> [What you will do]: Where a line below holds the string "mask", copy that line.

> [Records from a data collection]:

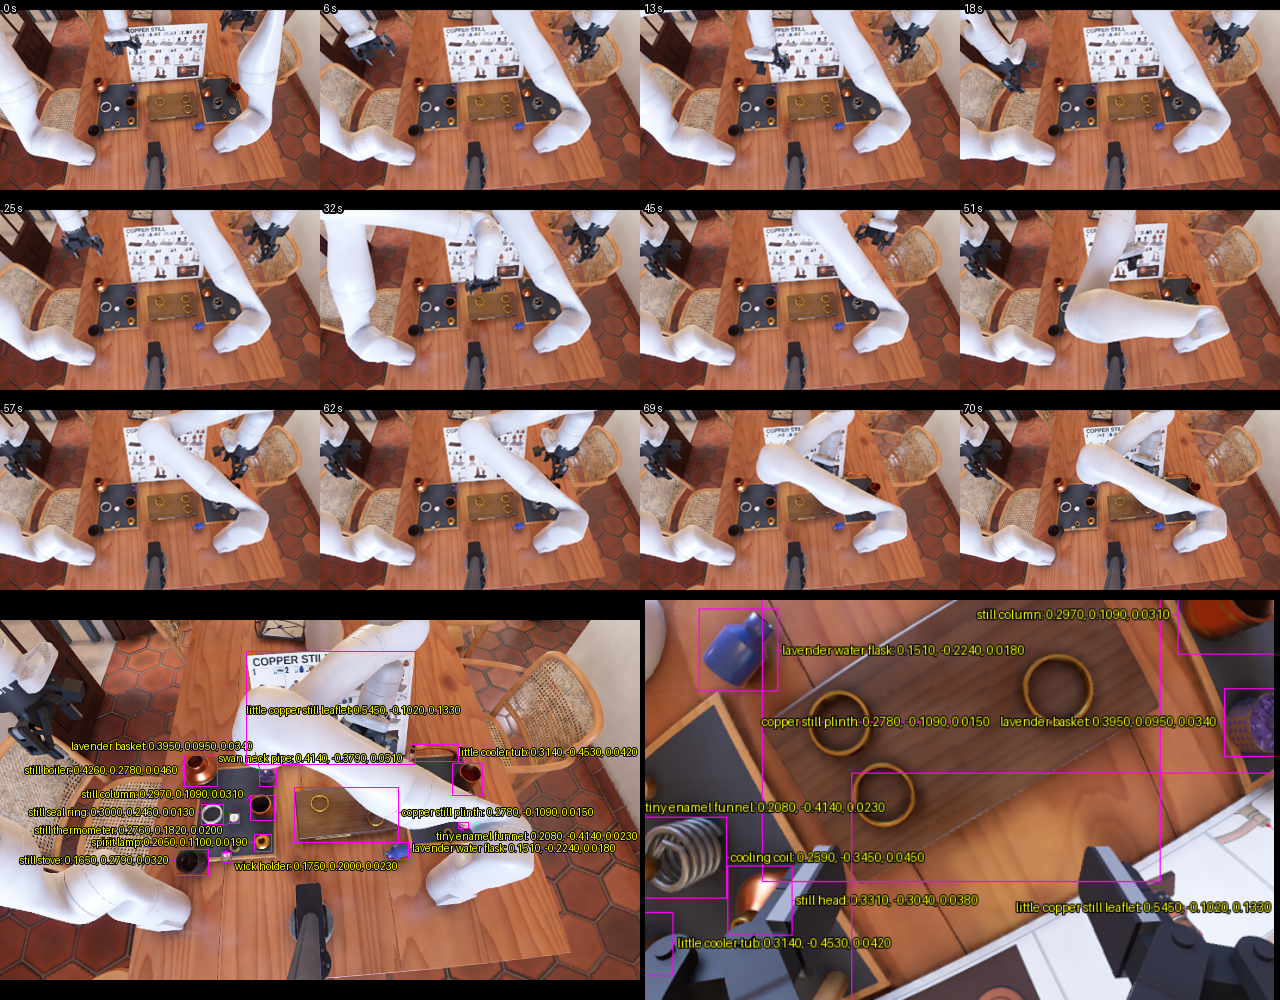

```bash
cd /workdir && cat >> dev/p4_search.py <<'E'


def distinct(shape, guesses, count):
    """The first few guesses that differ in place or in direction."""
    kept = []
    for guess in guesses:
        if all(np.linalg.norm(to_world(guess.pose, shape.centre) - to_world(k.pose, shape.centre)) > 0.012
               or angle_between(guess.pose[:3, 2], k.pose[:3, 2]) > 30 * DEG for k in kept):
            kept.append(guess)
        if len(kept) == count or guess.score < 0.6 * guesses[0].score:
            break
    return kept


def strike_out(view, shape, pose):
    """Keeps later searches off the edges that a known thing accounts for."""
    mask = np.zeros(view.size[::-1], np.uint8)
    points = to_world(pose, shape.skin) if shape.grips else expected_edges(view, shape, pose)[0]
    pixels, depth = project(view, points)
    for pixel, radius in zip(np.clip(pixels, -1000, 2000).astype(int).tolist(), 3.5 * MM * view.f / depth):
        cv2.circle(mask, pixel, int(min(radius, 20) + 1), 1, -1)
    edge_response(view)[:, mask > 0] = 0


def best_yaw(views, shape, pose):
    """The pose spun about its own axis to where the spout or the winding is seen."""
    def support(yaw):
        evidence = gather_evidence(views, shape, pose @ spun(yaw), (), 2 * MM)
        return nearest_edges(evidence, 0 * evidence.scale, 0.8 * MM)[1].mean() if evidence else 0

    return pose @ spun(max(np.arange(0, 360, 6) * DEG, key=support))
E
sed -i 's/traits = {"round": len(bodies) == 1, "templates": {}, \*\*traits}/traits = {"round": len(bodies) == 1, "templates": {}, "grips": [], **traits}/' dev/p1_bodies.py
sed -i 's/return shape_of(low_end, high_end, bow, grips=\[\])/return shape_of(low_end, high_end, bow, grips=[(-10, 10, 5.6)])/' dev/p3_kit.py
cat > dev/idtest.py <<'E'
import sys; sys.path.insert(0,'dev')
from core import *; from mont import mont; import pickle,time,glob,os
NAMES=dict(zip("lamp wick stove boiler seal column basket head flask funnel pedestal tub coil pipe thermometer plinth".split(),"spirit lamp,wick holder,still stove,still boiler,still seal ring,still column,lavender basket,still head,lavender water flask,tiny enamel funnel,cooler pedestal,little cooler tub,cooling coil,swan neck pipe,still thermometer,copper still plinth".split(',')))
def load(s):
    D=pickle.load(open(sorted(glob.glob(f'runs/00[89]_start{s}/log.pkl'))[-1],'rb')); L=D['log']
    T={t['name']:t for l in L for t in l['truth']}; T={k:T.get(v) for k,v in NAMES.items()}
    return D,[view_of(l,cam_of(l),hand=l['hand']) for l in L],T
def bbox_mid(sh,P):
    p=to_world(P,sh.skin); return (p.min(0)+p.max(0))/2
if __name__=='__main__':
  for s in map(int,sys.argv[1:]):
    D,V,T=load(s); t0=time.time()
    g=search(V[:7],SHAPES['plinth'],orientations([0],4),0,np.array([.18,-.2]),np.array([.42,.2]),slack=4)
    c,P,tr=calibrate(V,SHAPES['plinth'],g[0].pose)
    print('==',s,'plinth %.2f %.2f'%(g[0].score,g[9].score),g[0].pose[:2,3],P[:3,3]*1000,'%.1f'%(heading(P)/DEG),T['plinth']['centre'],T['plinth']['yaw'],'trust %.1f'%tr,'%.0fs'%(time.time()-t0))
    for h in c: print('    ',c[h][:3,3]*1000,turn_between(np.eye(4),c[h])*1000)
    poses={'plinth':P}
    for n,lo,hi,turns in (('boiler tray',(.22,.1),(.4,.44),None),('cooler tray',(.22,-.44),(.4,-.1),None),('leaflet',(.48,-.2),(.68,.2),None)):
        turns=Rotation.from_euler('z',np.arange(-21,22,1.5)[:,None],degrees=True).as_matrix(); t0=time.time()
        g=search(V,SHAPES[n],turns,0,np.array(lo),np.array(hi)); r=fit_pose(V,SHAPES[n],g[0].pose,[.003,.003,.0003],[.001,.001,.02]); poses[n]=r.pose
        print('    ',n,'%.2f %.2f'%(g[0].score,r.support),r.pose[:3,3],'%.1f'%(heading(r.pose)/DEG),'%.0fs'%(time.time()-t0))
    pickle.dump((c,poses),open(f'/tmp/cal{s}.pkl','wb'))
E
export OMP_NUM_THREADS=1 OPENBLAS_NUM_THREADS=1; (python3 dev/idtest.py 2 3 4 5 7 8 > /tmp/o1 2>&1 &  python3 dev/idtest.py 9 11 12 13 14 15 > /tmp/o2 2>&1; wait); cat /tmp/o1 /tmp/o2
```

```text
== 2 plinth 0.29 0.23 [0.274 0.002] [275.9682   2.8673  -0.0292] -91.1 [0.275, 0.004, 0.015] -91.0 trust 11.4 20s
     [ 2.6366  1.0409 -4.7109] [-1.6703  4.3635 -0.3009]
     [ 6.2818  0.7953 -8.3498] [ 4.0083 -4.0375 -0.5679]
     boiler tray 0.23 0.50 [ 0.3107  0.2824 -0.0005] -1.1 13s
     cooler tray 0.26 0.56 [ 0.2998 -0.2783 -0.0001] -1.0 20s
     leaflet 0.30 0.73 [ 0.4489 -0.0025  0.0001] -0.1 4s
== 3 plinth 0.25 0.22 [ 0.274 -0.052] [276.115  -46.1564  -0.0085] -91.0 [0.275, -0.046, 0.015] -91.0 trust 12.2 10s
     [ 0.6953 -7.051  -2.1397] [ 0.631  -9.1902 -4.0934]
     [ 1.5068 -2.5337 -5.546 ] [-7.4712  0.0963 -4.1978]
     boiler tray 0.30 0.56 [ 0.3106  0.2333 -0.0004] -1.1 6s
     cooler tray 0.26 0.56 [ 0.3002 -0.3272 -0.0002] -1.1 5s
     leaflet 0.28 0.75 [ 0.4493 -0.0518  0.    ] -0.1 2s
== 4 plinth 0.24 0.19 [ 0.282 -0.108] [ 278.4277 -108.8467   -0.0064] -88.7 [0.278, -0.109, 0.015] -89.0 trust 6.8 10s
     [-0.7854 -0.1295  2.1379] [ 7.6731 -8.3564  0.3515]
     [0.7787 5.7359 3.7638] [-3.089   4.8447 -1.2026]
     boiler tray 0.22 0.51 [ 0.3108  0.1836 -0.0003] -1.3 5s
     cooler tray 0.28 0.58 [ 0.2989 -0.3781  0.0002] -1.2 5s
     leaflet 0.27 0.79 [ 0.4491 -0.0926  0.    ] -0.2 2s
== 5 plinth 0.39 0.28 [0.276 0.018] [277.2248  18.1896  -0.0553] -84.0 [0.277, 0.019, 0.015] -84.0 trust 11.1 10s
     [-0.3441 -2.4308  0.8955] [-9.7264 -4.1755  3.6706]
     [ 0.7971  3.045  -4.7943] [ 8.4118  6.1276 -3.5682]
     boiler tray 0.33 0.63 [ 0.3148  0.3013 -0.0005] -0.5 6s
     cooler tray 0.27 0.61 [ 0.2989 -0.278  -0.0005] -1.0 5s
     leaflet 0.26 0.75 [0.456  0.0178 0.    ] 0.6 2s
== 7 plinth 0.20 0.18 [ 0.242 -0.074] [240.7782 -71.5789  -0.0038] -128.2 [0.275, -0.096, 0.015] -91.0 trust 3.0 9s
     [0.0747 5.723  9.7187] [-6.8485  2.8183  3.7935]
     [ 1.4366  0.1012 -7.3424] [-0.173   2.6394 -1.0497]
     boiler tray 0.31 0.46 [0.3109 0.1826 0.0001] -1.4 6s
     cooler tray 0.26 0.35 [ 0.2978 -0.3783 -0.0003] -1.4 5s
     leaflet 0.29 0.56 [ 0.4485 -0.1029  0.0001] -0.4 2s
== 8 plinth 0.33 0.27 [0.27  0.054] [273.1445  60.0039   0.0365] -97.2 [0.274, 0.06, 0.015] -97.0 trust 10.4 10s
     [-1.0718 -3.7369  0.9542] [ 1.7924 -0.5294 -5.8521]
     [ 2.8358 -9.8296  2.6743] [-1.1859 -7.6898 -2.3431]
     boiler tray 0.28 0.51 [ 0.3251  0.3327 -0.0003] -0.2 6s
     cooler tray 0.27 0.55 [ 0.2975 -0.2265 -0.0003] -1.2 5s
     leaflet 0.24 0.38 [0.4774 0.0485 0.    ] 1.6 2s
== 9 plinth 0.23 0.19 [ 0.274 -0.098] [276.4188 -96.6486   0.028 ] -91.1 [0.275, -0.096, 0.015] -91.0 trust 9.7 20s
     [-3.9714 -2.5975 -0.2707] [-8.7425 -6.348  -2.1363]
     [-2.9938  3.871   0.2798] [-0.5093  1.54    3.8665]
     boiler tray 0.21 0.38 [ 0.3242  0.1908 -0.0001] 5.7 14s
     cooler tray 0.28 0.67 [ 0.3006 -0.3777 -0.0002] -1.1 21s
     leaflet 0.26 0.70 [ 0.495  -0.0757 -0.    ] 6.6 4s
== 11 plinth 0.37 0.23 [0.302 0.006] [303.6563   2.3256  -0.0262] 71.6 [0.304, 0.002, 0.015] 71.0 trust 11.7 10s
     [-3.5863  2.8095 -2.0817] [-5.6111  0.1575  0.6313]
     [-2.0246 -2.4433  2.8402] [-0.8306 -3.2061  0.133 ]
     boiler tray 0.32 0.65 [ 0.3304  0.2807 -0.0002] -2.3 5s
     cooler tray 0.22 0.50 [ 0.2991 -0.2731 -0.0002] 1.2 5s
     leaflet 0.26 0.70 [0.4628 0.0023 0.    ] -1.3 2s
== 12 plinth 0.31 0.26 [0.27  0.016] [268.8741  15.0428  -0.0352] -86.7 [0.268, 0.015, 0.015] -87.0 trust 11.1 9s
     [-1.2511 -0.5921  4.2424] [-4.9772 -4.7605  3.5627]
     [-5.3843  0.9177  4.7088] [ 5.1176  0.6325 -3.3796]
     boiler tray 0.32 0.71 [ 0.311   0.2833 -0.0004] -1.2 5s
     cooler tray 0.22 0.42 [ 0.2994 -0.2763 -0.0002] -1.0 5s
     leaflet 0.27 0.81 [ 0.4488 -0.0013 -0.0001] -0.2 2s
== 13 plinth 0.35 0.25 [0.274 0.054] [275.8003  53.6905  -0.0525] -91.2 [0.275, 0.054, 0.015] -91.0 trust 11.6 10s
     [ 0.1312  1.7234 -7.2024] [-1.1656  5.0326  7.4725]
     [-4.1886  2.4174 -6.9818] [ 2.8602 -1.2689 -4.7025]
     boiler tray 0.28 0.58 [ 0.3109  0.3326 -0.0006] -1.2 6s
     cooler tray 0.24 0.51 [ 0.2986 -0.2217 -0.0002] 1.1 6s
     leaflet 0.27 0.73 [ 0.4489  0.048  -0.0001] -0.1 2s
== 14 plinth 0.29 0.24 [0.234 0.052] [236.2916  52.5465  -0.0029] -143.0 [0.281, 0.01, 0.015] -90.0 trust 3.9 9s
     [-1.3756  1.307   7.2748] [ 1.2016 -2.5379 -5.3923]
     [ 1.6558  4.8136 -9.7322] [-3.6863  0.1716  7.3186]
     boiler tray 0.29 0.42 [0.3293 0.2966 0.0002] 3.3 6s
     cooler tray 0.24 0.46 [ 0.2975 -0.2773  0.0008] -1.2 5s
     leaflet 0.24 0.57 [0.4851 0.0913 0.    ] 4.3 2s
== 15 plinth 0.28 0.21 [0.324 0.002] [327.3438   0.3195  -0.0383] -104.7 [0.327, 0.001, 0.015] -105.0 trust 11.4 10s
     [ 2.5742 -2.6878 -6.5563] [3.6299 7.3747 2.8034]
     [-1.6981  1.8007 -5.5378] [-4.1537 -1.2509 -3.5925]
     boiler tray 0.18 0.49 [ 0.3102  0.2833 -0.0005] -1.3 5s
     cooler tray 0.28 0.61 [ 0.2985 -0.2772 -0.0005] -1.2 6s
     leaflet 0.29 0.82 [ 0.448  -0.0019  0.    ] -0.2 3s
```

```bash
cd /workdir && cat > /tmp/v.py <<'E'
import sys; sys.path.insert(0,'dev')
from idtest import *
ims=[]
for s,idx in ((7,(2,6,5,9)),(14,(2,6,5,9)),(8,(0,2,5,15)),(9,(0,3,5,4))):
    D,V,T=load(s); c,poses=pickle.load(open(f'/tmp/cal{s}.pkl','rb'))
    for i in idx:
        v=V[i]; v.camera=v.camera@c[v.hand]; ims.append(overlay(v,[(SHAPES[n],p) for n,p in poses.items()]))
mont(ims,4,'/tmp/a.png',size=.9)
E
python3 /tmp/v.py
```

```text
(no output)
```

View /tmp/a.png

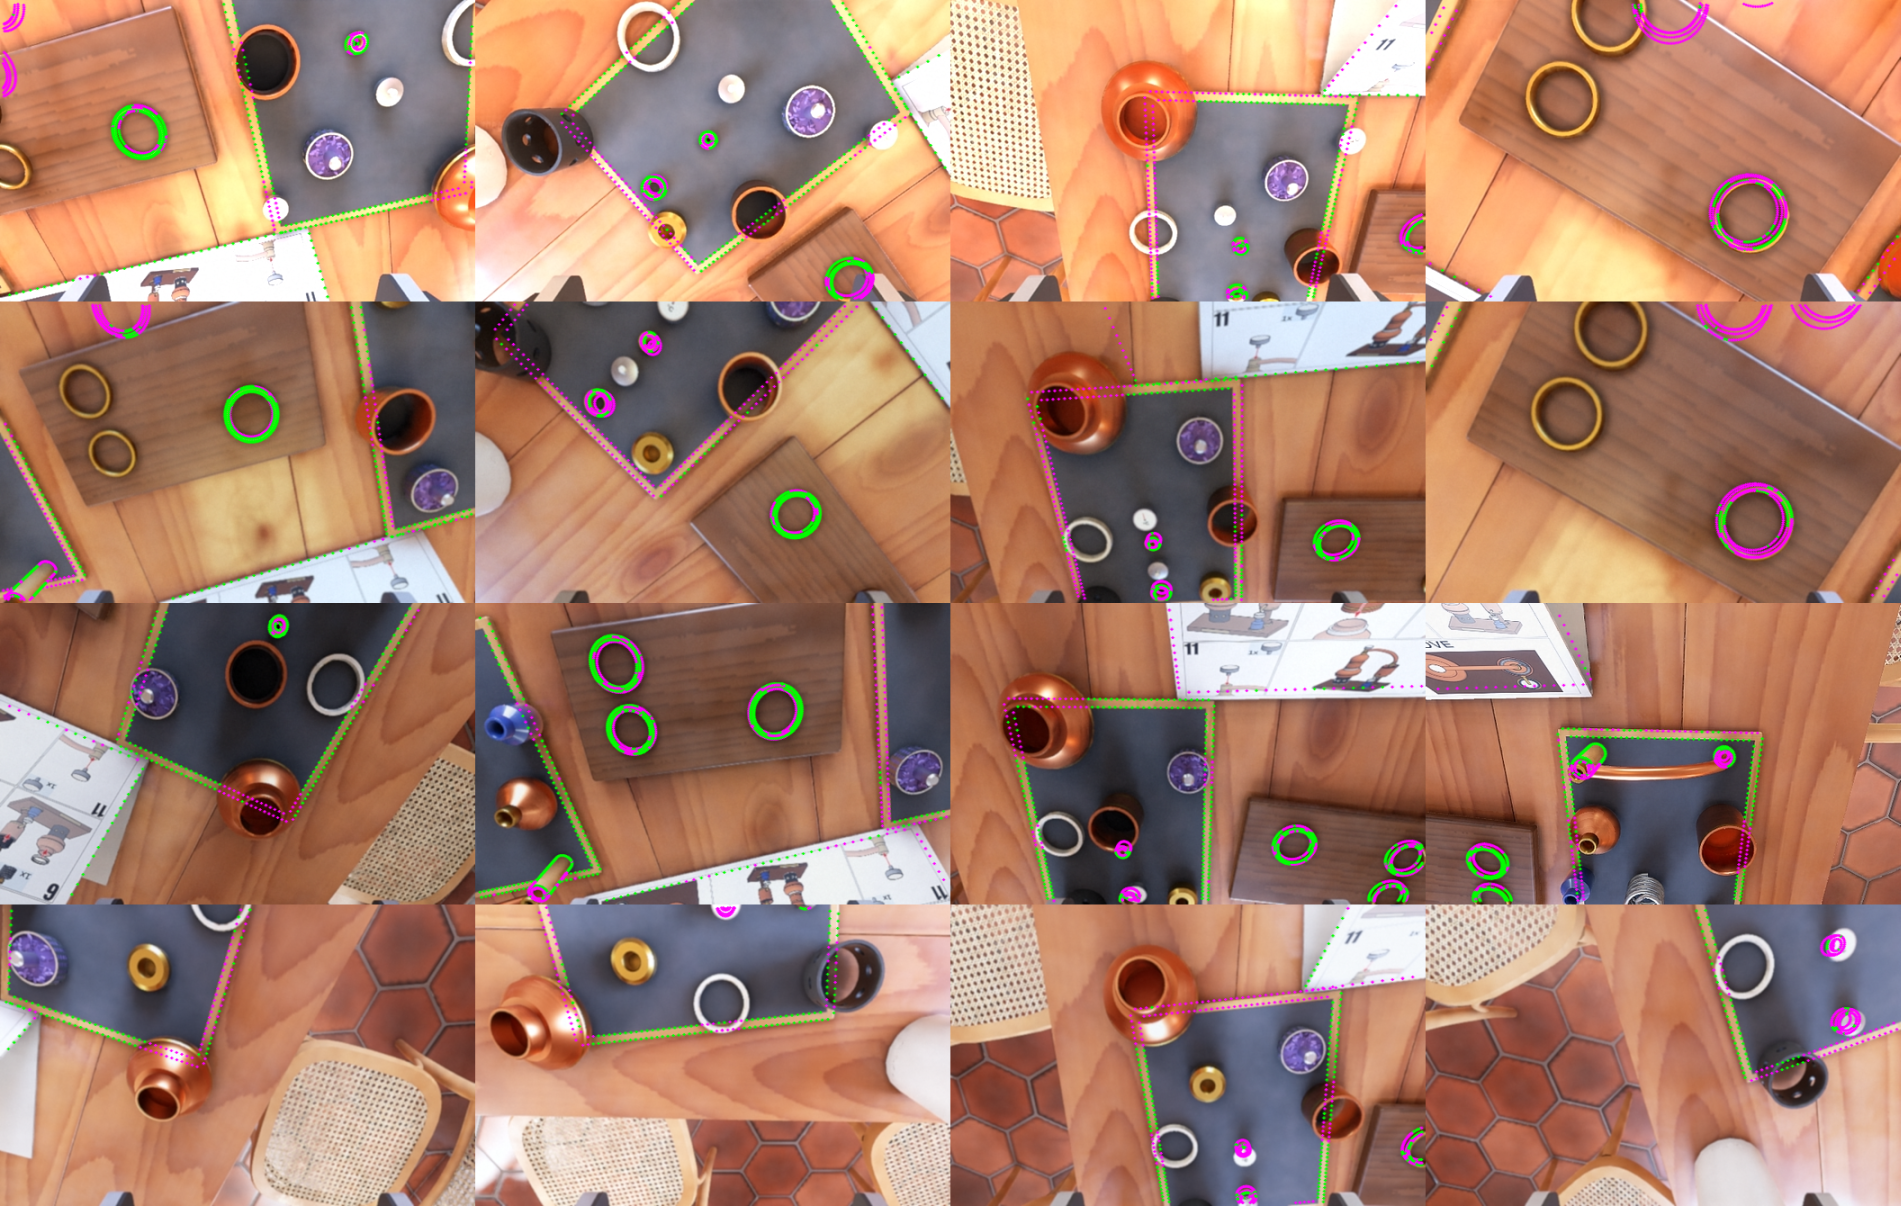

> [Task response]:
    mask = np.zeros(view.size[::-1], np.uint8)
        cv2.circle(mask, pixel, int(min(radius, 20) + 1), 1, -1)
    edge_response(view)[:, mask > 0] = 0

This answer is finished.